As the Tokyo Olympics began, several questions lingered — including how the Summer Games might handle athletes’ taking part in political protests at some point during the event. The I.O.C.’s guidelines prohibit protests, though they’ve been relaxed somewhat for this year; many figures in the athletic community, however, feel that those reforms don’t go far enough.
The question of whether athletes might engage in political gestures during the Tokyo Olympics has now been answered in the affirmative; the question that remains is how the sport’s governing bodies will respond. American Raven Saunders, who won the silver medal in Women’s Shot Put, accepted her medal and crossed her arms in an “X” shape.

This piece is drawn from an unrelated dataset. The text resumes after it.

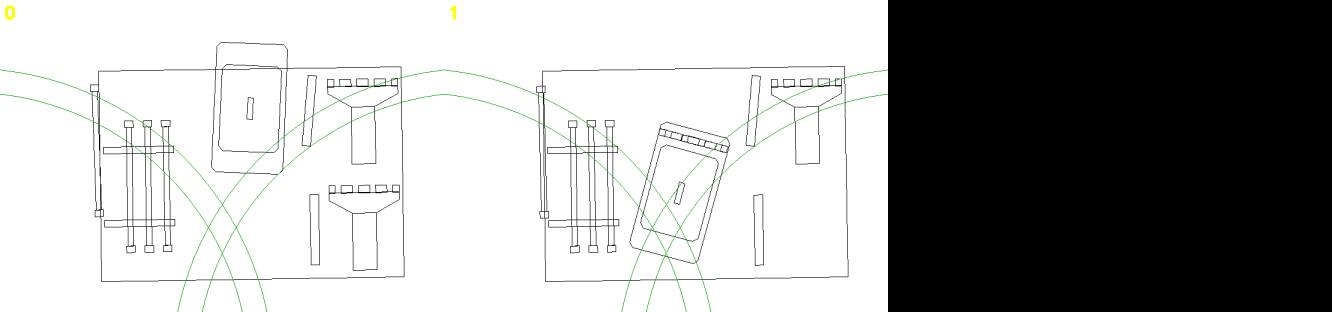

According to an article by Matthew Futterman, Talya Minsberg and David W. Chen at The New York Times, Saunders said that her gesture was “for oppressed people.”
Saunders wasn’t the only American athlete making a political statement during the current Olympics. Fencer Race Imboden accepted his bronze medal with “a circled X written on his hand,” the Times reports. And while it doesn’t involve a medal ceremony, members of the United States épée team have taken to wearing pink face masks to protest the inclusion of alternate Alen Hadzic, who has been accused of sexual misconduct.
In its article, The Times suggests that both the I.O.C. and the United States Olympic Committee have each suggested that the other would be taking point in responding to Saunders’s gesture. The U.S.O.C. allows athletes more freedom of expression, prohibiting only what the article describes as “expressing hate.” How either agency responds — or if they do at all — will be a significant test of what to expect for future gestures and protests.